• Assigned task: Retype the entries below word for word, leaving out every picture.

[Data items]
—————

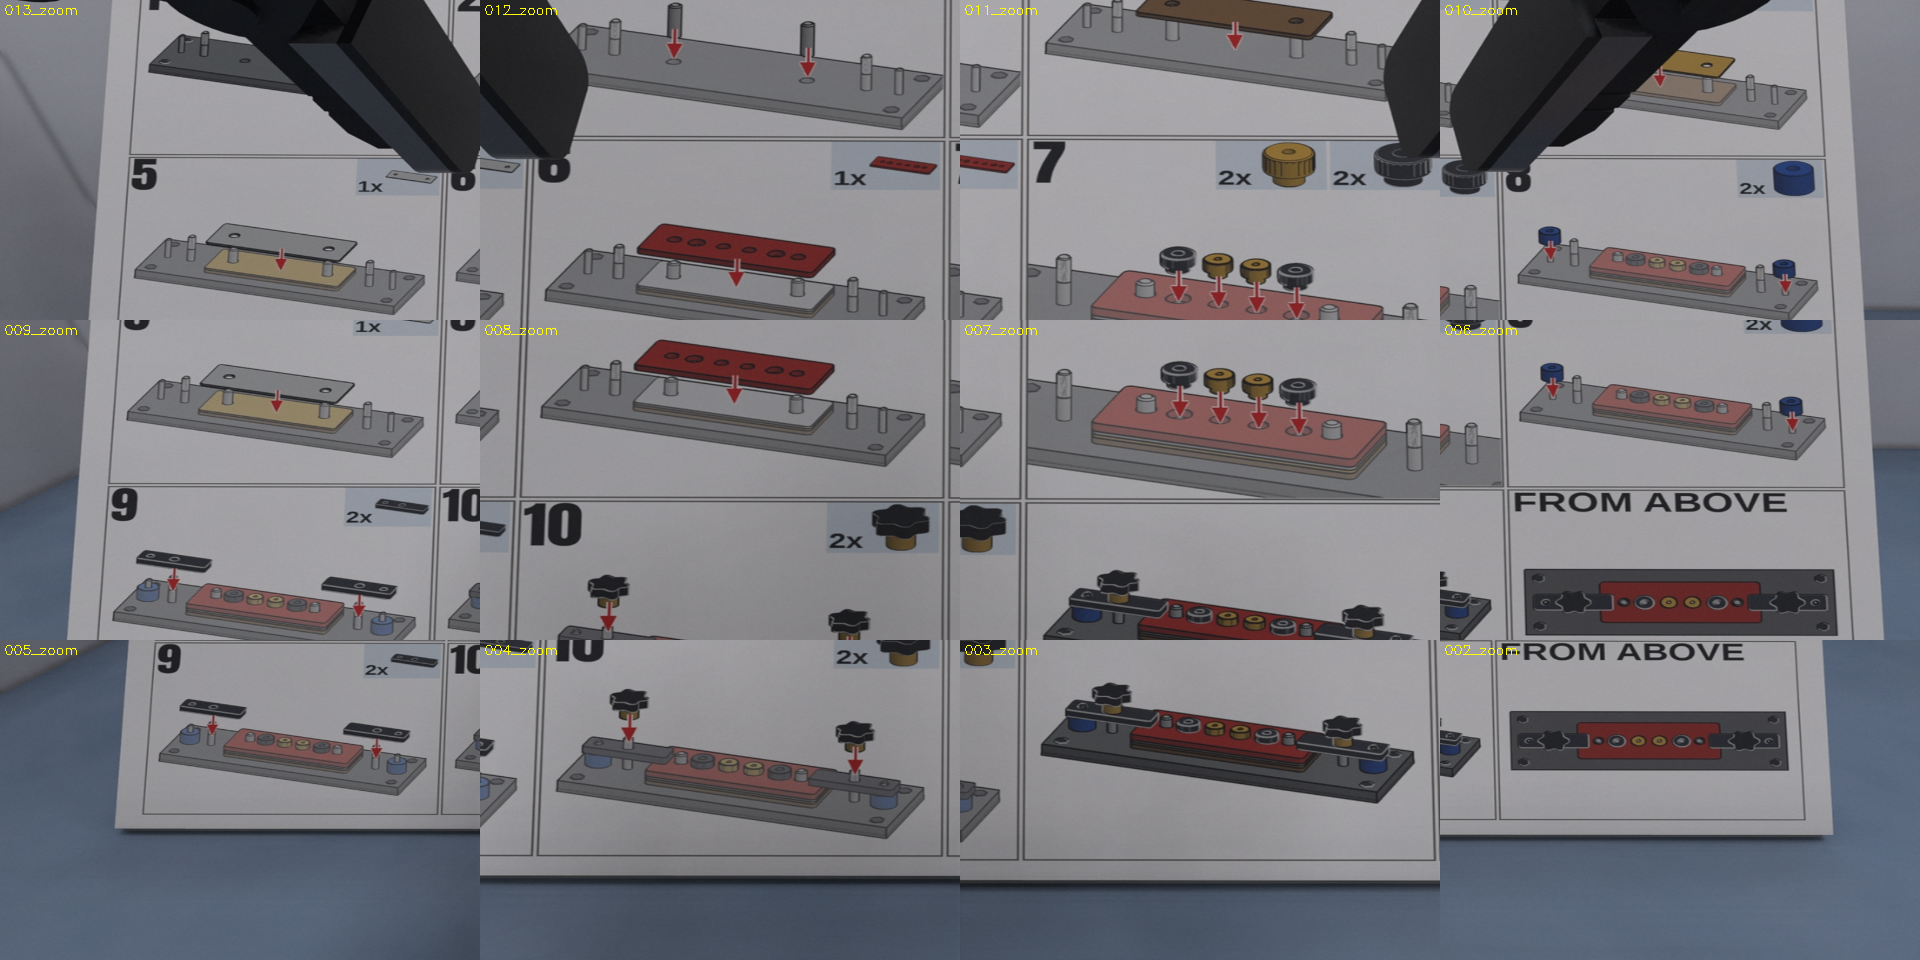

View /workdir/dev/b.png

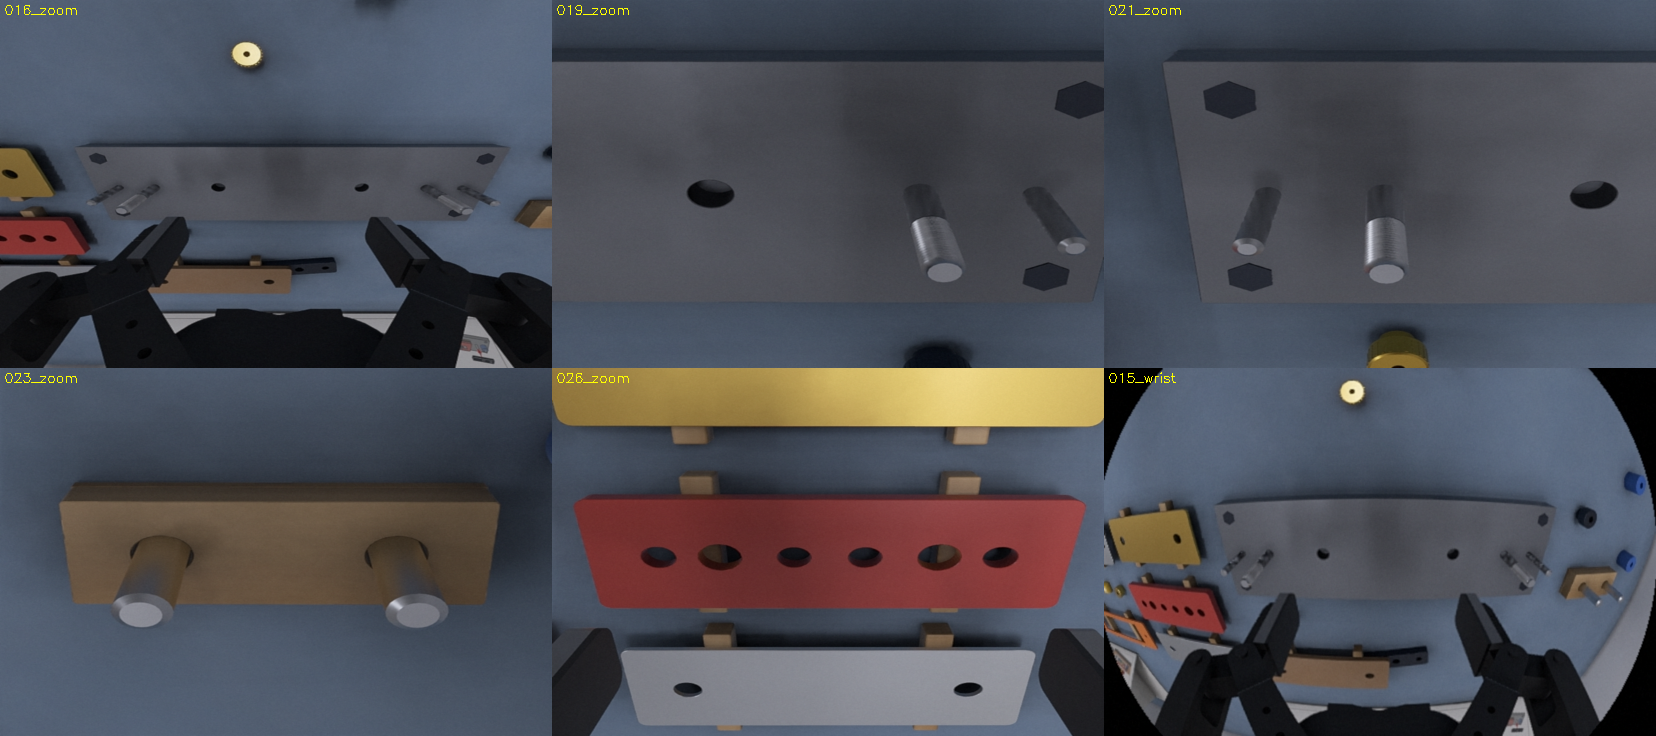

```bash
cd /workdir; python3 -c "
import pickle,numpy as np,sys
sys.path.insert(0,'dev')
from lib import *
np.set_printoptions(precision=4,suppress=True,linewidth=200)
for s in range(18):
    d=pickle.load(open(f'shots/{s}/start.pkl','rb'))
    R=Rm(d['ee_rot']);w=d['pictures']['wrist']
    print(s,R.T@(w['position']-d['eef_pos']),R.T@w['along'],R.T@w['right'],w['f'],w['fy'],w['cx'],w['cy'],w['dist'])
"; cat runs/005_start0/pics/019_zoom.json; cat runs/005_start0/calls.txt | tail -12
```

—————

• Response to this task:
View /workdir/dev/b.png


```bash
cd /workdir; python3 -c "
import pickle,numpy as np,sys
sys.path.insert(0,'dev')
from lib import *
np.set_printoptions(precision=4,suppress=True,linewidth=200)
for s in range(18):
    d=pickle.load(open(f'shots/{s}/start.pkl','rb'))
    R=Rm(d['ee_rot']);w=d['pictures']['wrist']
    print(s,R.T@(w['position']-d['eef_pos']),R.T@w['along'],R.T@w['right'],w['f'],w['fy'],w['cx'],w['cy'],w['dist'])
"; cat runs/005_start0/pics/019_zoom.json; cat runs/005_start0/calls.txt | tail -12
```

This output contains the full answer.